It is a very nice question.

I claim that there is a non-determined dense Vitali set $A$, by a modification of the usual construction of a non-determined set.

First, enumerate all the possible strategies for Alice or Bob in a well-ordered sequence $\langle\sigma_\alpha\mid\alpha\lt\frak{c}\rangle$ of length continuum. A strategy is simply a function mapping the finite play so far to the next digit to be played, and there are at most continuum many such functions. Let us adopt the usual notation, by which $x\star\sigma$ means the play resulting from having Alice play the sequence $x$ and Bob play according to the strategy $\sigma$, and similarly for $\sigma\star y$, where Alice plays $\sigma$ and Bob plays $y$.

Next, in a transfinite recursive procedure, we will make promises about certain sequences being definitely in the payoff set $A$ and other promises about certain sequences being definitely not in $A$.

At stage $\alpha$, let $A_\alpha$ be the set of sequences that we have promised definitely to be in the payoff set $A$, and $B_\alpha$ is the set of sequences that we have promised to be out of $A$. These will be disjoint sets of size $|\alpha|$, which is less than the continuum. Consider now the strategy $\sigma_\alpha$, treating it first as a strategy for Bob. Let $x$ be a play for Alice that does not agree on a tail with Alice's play in any sequence of $A_\alpha\cup B_\alpha$. Such an $x$ exists because the sets are small and there are continuum many possible plays. Let us place $x*\sigma_\alpha$ into $A$, that is, $A_{\alpha+1}=A_\alpha\cup\{x*\sigma_\alpha\}$. This defeats $\sigma_\alpha$ as a winning strategy for Bob. Next, consider $\sigma_\alpha$ as a strategy for Alice. Let $y$ be a sequence that does not agree on a tail with any play by Bob for any sequence used up to this stage, that is, in $A_{\alpha+1}\cup B_\alpha$. We place $\sigma_\alpha\star y$ into $B$, meaning $B_{\alpha+1}=B_\alpha\cup\{\sigma_\alpha\star y\}$. This defeats $\sigma_\alpha$ as a winning strategy for Alice.

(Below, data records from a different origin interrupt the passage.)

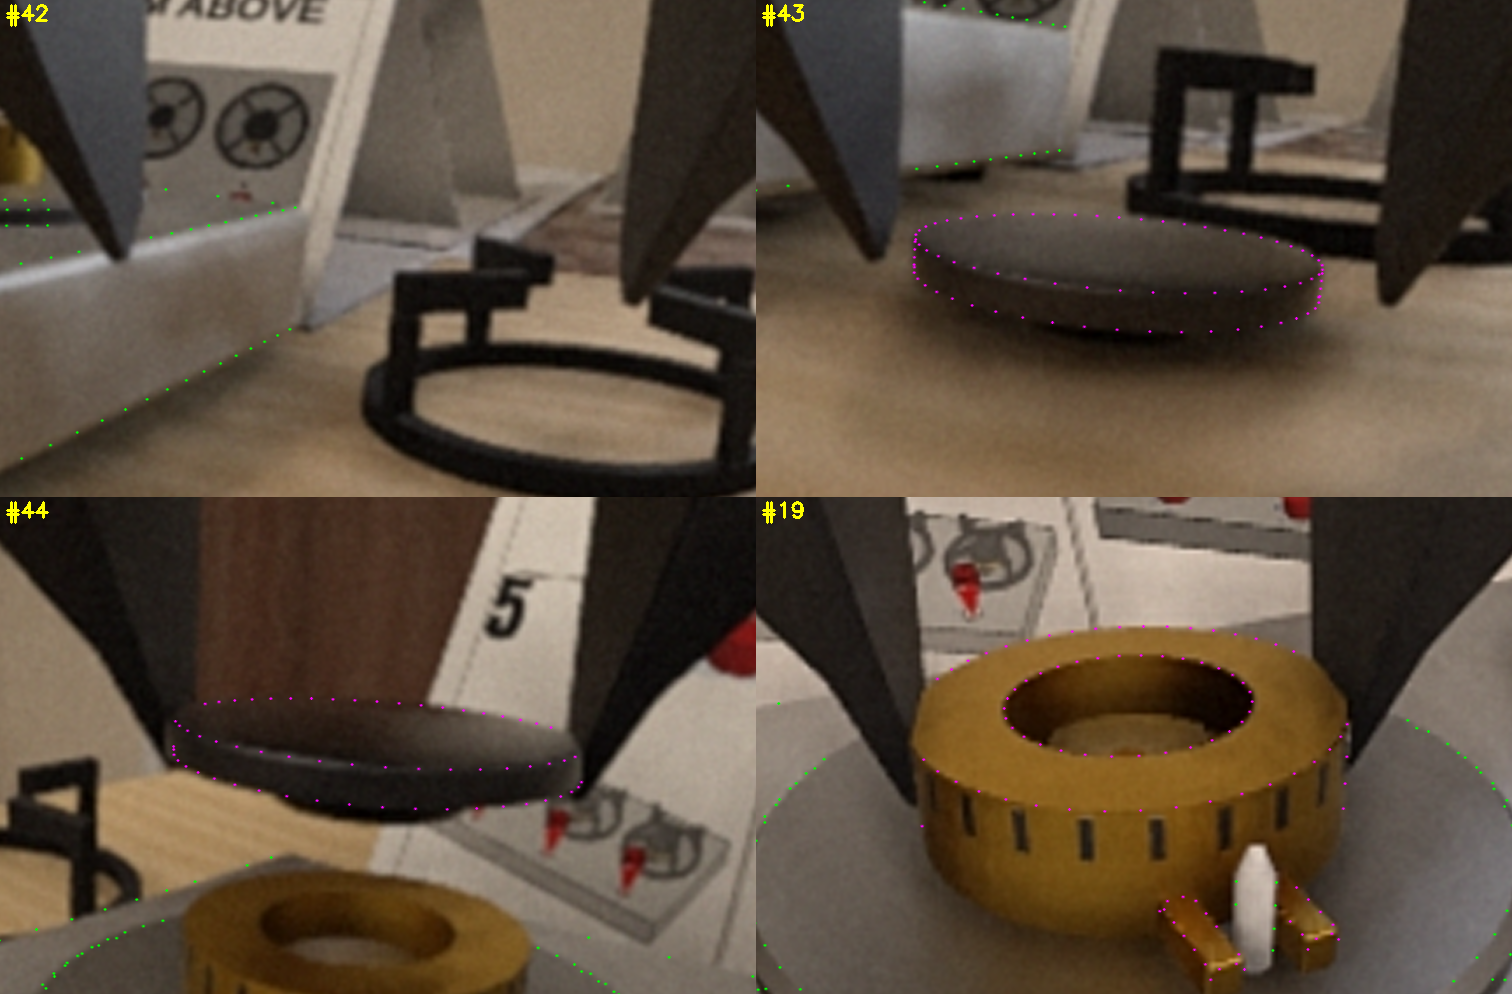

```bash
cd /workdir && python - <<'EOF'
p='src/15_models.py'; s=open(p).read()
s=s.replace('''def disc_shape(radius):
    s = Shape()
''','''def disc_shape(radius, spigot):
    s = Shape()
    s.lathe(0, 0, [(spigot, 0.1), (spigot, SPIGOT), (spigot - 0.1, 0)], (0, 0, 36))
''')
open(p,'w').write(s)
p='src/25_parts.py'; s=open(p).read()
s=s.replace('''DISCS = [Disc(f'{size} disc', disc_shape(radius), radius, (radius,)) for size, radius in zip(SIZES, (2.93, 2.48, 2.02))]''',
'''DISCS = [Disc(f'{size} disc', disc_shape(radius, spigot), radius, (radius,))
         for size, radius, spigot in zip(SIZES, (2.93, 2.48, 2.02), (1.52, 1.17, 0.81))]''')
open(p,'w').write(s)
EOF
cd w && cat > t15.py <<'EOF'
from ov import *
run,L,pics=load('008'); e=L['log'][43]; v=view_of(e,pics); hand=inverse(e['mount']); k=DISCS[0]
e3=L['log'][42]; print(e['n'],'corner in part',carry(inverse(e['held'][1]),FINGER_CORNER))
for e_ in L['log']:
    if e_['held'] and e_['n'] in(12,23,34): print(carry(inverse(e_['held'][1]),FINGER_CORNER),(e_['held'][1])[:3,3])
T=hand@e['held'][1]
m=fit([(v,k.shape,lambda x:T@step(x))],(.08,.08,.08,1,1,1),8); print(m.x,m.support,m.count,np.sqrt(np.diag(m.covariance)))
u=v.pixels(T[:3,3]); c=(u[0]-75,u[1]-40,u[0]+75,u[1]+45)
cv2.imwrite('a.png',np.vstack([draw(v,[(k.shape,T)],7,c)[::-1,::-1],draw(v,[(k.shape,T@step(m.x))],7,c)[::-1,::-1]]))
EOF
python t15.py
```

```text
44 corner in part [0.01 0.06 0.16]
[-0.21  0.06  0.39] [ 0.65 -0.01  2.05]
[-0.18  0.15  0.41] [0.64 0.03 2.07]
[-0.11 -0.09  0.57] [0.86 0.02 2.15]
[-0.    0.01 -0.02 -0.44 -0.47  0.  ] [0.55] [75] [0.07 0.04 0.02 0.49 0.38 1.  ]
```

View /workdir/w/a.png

Having completed the recursion, let $A=\bigcup_\alpha A_\alpha$, and $B=\bigcup_\alpha B_\alpha$ be the resulting sets of size continuum. By construction, $A$ and $B$ are disjoint, and no two elements of $A\bigcup B$ contain sequences that have only finite difference, since every time we added a new sequence either to $A$ or to $B$, it was infinitely different from all the earlier sequences we added. Thus, $A\cup B$ contains at most one element from each tail equivalence class. The usual argument is completed here, since $A$ is not determined, as every strategy was defeated with respect to it.

But in order to get the full Vitali property, we do a bit more. By Zorn's lemma, we may extend $A\subset V$ to a maximal such set disjoint from $B$. That is, $V$ contains $A$, is disjoint from $B$ and no two elements agree on a tail. It follows by maximality that $V$ is a Vitali set. Furthermore, like $A$, the set $V$ is not determined, since by design, any given strategy $\sigma_\alpha$ has a specific play, chosen at stage $\alpha$, which defeats it as winning for either Alice or Bob.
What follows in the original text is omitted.